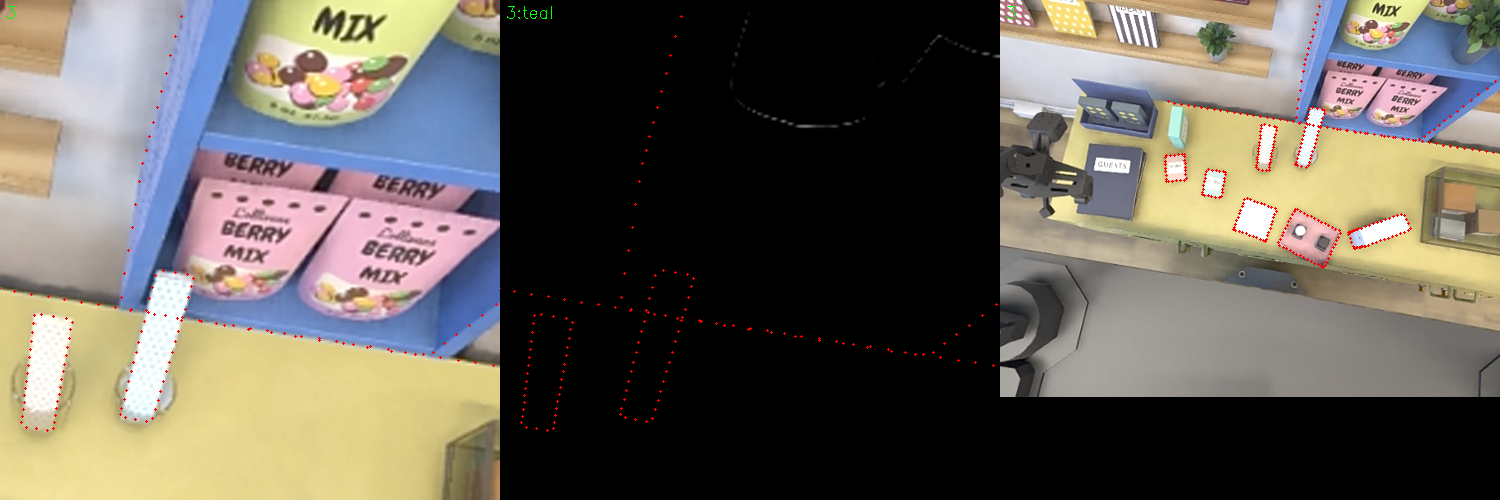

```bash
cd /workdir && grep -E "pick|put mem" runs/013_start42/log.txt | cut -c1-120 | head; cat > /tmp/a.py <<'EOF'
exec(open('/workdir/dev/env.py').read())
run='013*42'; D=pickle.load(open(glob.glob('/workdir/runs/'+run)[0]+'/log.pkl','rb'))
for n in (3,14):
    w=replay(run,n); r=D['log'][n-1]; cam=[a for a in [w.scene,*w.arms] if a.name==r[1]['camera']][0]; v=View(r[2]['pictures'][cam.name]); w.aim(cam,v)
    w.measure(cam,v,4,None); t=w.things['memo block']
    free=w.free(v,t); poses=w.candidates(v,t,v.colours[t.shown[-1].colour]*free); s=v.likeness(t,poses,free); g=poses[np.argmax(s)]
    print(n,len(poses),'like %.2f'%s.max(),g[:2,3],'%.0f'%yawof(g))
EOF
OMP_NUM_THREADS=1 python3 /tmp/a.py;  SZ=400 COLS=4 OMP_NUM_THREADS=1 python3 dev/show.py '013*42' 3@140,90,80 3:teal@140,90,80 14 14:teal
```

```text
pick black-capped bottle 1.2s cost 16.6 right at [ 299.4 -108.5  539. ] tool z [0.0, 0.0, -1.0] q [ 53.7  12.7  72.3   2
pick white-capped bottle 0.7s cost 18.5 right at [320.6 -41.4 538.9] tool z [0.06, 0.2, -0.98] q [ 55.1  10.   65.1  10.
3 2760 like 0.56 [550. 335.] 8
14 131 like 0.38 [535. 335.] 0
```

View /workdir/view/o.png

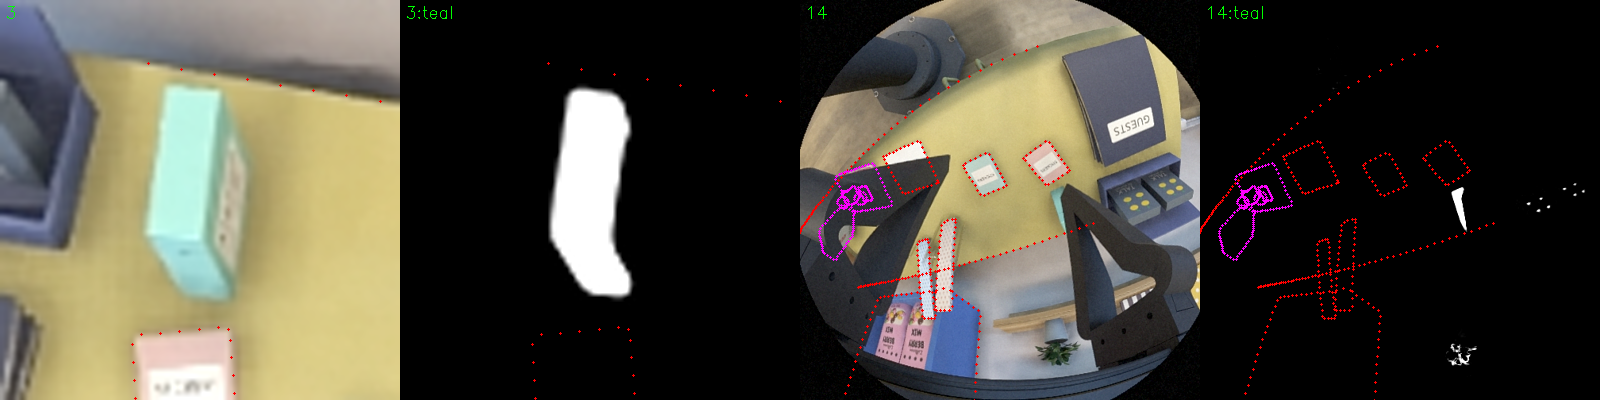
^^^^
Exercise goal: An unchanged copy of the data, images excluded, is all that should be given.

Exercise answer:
```bash
cd /workdir && grep -E "pick|put mem" runs/013_start42/log.txt | cut -c1-120 | head; cat > /tmp/a.py <<'EOF'
exec(open('/workdir/dev/env.py').read())
run='013*42'; D=pickle.load(open(glob.glob('/workdir/runs/'+run)[0]+'/log.pkl','rb'))
for n in (3,14):
    w=replay(run,n); r=D['log'][n-1]; cam=[a for a in [w.scene,*w.arms] if a.name==r[1]['camera']][0]; v=View(r[2]['pictures'][cam.name]); w.aim(cam,v)
    w.measure(cam,v,4,None); t=w.things['memo block']
    free=w.free(v,t); poses=w.candidates(v,t,v.colours[t.shown[-1].colour]*free); s=v.likeness(t,poses,free); g=poses[np.argmax(s)]
    print(n,len(poses),'like %.2f'%s.max(),g[:2,3],'%.0f'%yawof(g))
EOF
OMP_NUM_THREADS=1 python3 /tmp/a.py;  SZ=400 COLS=4 OMP_NUM_THREADS=1 python3 dev/show.py '013*42' 3@140,90,80 3:teal@140,90,80 14 14:teal
```

```text
pick black-capped bottle 1.2s cost 16.6 right at [ 299.4 -108.5  539. ] tool z [0.0, 0.0, -1.0] q [ 53.7  12.7  72.3   2
pick white-capped bottle 0.7s cost 18.5 right at [320.6 -41.4 538.9] tool z [0.06, 0.2, -0.98] q [ 55.1  10.   65.1  10.
3 2760 like 0.56 [550. 335.] 8
14 131 like 0.38 [535. 335.] 0
```

View /workdir/view/o.png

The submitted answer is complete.